Thème 10014 :  LA PAPAUTE.  (Extrait de: Le catholicisme à la lumière de l'Ecriture Sainte - J Blocher)


L'Eglise catholique est une sorte de pyramide:
Cette société hiérarchisée a pour chef l'évêque de Rome, en qui elle voit le successeur de l'apôtre Pierre le prince des Apôtres, le vicaire du Christ sur terre. Il est appelé familièrement "pape", c'est à dire "le père". Il est aujourd'hui un monarque absolu. Tous les évêques et tous les prêtres dépendent de lui et tiennent, en quelque sorte, tous leurs pouvoirs de lui.
Dans les documents de l'Eglise catholique, le pape est très souvent nommé le Pontife Romain. C'est étrange, car le titre de pontife vient directement du paganisme. Le chef de l'ensemble des prêtres des différents cultes à Rome était le Souverain Pontife, "Pontifex Maximus", c'est à dire le constructeur en chef des ponts. Dans l'antiquité, en effet, les fleuves étaient considérés comme des divinités dont il fallait apaiser la colère si l'on essayait de les franchir. La construction d'un pont relevait ainsi de l'art mystérieux d'un homme capable d'attirer la faveur divine. Maîtres de redoutables secrets, les faiseurs de ponts étaient des personnages très sacrés. En quoi ce titre rappelant les superstitions du paganisme peut-il désigner le (prétendu) successeur de Pierre ?

L'ORGANISATION DU VATICAN.
Pour gouverner l'Eglise le pape dispose d'une très remarquable organisation, qui comprend des milliers de personnes réparties dans le monde entier, et dont le quartier général est à Rome, dans la cité du Vatican. Le Vatican est un état souverain, ayant des ambassadeurs auprès de la plupart des gouvernements de ce monde. Il possède sa monnaie, ses timbres, sa radio, sa police et même sa station de chemin de fer.
Pour administrer l'Eglise, le pape dispose de la Curie Romaine qui vient d'être réorganisée après le concile de Vatican II. Les changements apportés à la Curie ont été précisés dans différents documents, le décret "Christus Dominus" promulgué le 28 Octobre 1965 (art.9 et10) annonce que les Congrégations ( ou Dicastères), c'est à dire les Ministères, seront internationalisés davantage et comprendront plus d'évêques diocésains et de laïcs.
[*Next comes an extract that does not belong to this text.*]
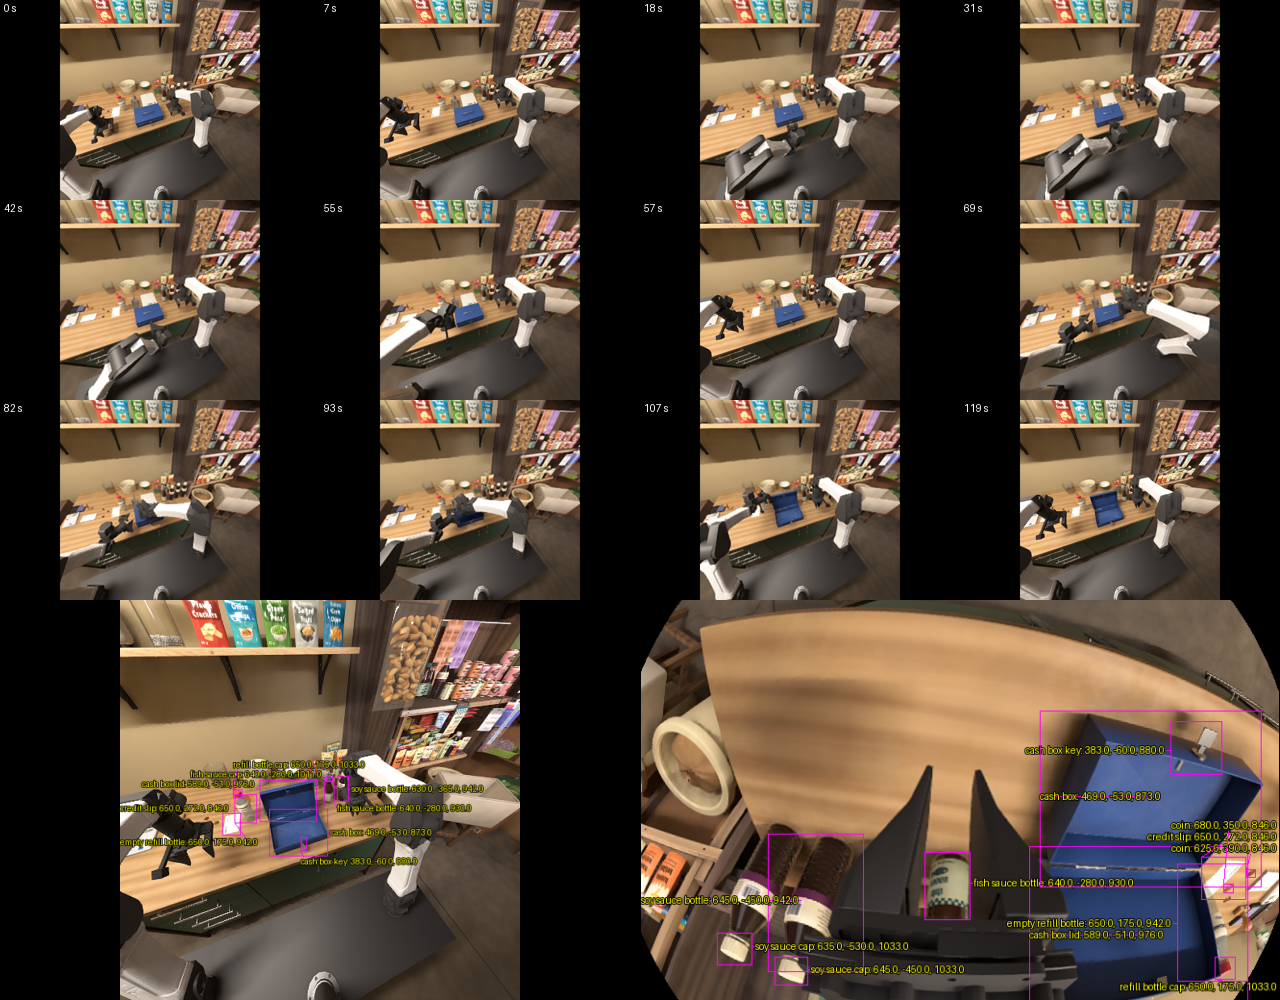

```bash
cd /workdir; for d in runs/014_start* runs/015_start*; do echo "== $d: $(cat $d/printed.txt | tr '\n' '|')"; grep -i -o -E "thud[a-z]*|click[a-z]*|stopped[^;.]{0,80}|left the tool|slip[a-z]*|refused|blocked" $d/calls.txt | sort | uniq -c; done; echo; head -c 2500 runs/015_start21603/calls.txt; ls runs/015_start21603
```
Ensuite la lettre apostolique du 6 Août 1967 " pro comporto sane " et la constitution " Regimini Ecclesiae " du 15 Août 1967 fixent les nouvelles structures de la Curie qui ont été mises en place à partir du premier janvier 1968.
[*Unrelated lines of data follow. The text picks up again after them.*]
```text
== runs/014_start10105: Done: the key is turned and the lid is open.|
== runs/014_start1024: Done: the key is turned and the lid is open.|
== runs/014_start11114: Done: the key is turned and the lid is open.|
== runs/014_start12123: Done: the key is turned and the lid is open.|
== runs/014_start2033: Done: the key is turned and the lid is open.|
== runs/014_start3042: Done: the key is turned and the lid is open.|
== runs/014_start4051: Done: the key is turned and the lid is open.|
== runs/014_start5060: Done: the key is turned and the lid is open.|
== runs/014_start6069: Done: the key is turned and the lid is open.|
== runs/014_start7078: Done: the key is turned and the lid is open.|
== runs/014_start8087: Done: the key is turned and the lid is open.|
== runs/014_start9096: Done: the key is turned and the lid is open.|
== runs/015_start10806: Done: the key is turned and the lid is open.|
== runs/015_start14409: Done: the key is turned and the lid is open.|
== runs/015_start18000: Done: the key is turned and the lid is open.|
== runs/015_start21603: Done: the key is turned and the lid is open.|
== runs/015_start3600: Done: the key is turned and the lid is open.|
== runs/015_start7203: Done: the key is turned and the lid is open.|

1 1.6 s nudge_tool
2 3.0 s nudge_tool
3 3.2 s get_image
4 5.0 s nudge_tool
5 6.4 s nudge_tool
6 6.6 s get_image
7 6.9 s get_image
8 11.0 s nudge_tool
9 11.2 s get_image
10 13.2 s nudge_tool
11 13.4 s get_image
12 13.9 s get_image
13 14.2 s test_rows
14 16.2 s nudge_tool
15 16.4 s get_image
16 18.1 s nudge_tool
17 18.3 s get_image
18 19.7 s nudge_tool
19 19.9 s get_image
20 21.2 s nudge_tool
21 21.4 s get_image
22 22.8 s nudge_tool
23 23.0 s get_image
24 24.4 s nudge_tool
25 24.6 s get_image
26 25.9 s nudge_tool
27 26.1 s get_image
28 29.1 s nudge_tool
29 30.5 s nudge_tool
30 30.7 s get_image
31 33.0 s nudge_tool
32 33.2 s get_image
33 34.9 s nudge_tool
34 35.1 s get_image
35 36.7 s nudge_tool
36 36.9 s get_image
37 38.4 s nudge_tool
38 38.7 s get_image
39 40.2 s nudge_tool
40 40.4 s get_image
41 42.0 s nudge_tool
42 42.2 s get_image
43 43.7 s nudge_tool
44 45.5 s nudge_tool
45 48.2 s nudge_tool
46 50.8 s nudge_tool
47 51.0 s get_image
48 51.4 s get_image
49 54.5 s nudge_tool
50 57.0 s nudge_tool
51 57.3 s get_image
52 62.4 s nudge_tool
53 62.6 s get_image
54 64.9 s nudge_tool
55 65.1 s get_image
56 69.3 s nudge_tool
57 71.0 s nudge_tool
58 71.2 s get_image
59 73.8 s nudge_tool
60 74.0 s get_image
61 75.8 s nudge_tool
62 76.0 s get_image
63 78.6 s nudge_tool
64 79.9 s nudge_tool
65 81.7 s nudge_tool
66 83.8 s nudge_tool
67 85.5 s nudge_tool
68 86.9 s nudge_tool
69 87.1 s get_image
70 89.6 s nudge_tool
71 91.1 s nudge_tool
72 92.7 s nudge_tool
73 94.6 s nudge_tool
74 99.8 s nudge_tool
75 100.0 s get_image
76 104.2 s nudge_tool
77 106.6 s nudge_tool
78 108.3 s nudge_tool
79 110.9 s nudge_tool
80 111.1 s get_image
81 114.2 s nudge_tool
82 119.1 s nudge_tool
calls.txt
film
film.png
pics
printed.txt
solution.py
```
Le pape est assisté par le Secrétaire d'Etat qui est son auxiliaire immédiat pour toutes les affaires de l'Eglise. Ce " premier ministre " dispose du Sacré Conseil pour les affaires publiques et de neuf congrégations. La plus importante de ces congrégations est celle pour la Doctrine de la Foi, que l'on connaissait jusqu'à présent comme le "Saint Office", et dont relevaient les tribunaux de la sainte inquisition. Puis celle des Evêques, des Eglises
Orientales, de la Discipline des Sacrements et du Culte, du Clergé, des Religieux, de l'Education Catholique, de l'Evangélisation des Peuples et la propagation de la Foi, des Causes des Saints. Ensuite l'on trouve trois Secrétariats spécialisés: pour l'unité des chrétiens, des non-chrétiens et des non-croyants. On trouve aussi trois tribunaux: la Pénitencerie apostolique, la Sacrée Rote, instance d'appel et la Signature, instance de cassation. Puis le Conseil des Laïcs et la Commission de Justice et de Paix. Les préfets des congrégations sont des cardinaux, les membres en sont généralement évêques, cardinaux ou non. Ils sont nommés par le pape et demeurent en charge pendant cinq ans. A la mort du pape tous les membres de toutes les Congrégations cessent d'être en fonction et doivent être désignés par le nouveau pontife.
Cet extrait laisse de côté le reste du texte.